Clear Body, Clear Mind
- Cover of first edition
- Author: L. Ron Hubbard
- Language: English
- Subject: Purification Rundown
- Publisher: Bridge Publications
- Publication date: 1990
- Publication place: United States
- Media type: Print
- Pages: 306
- ISBN: 0-88404-549-8
- OCLC: 22113510
- Dewey Decimal: 613 20
- LC Class: RC564 .H828 1990
- Website: clearbodyclearmind.com

= Clear Body, Clear Mind =

Scientology book, Purification Rundown

Clear Body, Clear Mind is a pseudoscientific book about Scientology compiled from L. Ron Hubbard material from the 1960s. It was published posthumously in 1990 by Bridge Publications, the Church of Scientology's publishing house. The book is considered part of Scientology's canon. It is the textbook for the Purification Rundown ("Purif"), which Scientologists believe is a detoxification program with medical and spiritual benefits. Medical professionals characterise it as dangerous, quackery, and in some cases lethal.

==Purification Rundown==

The Purif consists of a "combination of exercise, vitamins, nutrition and sauna use," which purportedly "dislodges drug residues and other toxins from the fatty tissues so that these substances can then be eliminated from the body." Scientologists are expected to take the Purif as part of their spiritual progress, and it is also promoted in secular contexts via Scientology-related groups including Narconon, Criminon and Second Chance. It is promoted as a cure for conditions including cancer, AIDS, heart problems, kidney failure, liver disease and obesity. The procedure is viewed as dangerous by many medical professionals, as it calls for saunas and vitamins far in excess of safe levels. Side effects listed by Scientology include dehydration, electrolyte disturbances including hyponatremia (low sodium level), hypokalemia (low potassium level), and heat-related illnesses. Some families have sued the Church of Scientology, claiming that the Purif was responsible for the death of a relative.

==Medical claims==

Clear Body, Clear Mind includes a disclaimer to the effect that the Purification Rundown is not a medical treatment and that it should not be read as making medical claims. However, in their Introduction to the book, David Root M.D. and James Barnes write:
L. Ron Hubbard's Purification program remains the only proven and safe method for reducing or eliminating chemical residues from the body. It has been used to alleviate the symptoms and concerns of people exposed to radiation. With each year, the importance of this discovery to every man, woman and child on this planet becomes more evident.

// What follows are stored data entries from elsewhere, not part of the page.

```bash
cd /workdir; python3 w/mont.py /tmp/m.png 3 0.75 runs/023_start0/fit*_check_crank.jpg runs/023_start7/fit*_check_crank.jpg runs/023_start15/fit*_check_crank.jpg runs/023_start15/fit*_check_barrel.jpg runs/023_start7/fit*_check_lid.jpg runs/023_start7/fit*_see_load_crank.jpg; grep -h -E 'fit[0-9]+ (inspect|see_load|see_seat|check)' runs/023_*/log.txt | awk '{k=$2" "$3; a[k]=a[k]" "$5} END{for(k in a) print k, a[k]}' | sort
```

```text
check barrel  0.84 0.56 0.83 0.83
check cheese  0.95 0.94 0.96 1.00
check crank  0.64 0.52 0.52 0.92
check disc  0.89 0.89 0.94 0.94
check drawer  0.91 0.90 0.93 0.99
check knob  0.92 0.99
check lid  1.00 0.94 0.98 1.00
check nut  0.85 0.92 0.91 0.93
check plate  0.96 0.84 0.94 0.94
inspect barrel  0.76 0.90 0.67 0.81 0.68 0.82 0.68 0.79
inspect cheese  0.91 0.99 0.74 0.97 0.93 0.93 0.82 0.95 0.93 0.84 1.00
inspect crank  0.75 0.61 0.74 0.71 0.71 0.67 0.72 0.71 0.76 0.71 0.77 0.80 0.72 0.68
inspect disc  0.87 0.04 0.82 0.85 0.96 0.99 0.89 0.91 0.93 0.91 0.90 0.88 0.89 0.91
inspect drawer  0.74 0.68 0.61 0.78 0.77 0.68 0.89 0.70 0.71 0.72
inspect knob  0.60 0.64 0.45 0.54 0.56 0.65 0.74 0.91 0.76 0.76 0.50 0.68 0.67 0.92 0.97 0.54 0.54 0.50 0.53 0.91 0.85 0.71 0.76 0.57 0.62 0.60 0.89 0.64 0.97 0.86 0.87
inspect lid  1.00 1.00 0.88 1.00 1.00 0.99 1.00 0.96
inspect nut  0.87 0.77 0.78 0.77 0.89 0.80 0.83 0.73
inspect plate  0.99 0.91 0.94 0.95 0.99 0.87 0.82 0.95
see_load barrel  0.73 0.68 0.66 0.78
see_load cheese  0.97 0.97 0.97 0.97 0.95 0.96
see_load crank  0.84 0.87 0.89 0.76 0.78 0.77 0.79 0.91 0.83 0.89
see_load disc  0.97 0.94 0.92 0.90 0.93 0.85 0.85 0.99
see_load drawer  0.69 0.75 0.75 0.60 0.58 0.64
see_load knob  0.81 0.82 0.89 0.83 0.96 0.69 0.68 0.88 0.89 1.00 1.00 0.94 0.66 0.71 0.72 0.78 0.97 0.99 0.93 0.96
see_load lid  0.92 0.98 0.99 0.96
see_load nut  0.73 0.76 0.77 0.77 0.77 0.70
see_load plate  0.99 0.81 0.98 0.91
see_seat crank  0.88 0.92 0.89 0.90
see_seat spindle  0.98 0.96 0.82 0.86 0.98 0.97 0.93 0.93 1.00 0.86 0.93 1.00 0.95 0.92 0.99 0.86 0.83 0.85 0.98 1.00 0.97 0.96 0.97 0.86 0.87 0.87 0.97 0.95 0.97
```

Hubbard claims to have been the discoverer of the "acid flashback" phenomenon, in which LSD is said to lodge itself in tissues and re-enter the bloodstream years later. He claims to have made this discovery "In the 1970s, working with cases of individuals who had been drug users". (pg. 23, 1990 hardcover edition)

Scientology's official website says of the book:
 "Pesticides, solar radiation, drug and environmental toxins have become increasingly pervasive in today's society. They damage not just your health, but your personality and your ability to think clearly. Clear Body, Clear Mind -'The Effective Purification Program, by L. Ron Hubbard, details his groundbreaking discoveries in this field. Discover the world's only all-natural, proven program to eliminate drug and toxic residues lodged in the fatty tissues of your body. Over 250,000 have done this program with spectacular success."

The claim of "Over 250,000" successes drew censure from the UK's Advertising Standards Authority. The figure was a count of everyone who had completed the program, including people whose "drug" exposure was infrequent use of alcoholic drinks or prescription drugs.

A 1995 review of the book at a medical conference described the mega-doses of niacin as inappropriate, especially since they cause the release of histamine, which is counterproductive when dealing with chemical sensitivity.

==Related books==
In All About Radiation, Hubbard (1957) sets out his idiosyncratic theories of radiation, including the idea that large doses of vitamins could both alleviate and prevent radiation sickness.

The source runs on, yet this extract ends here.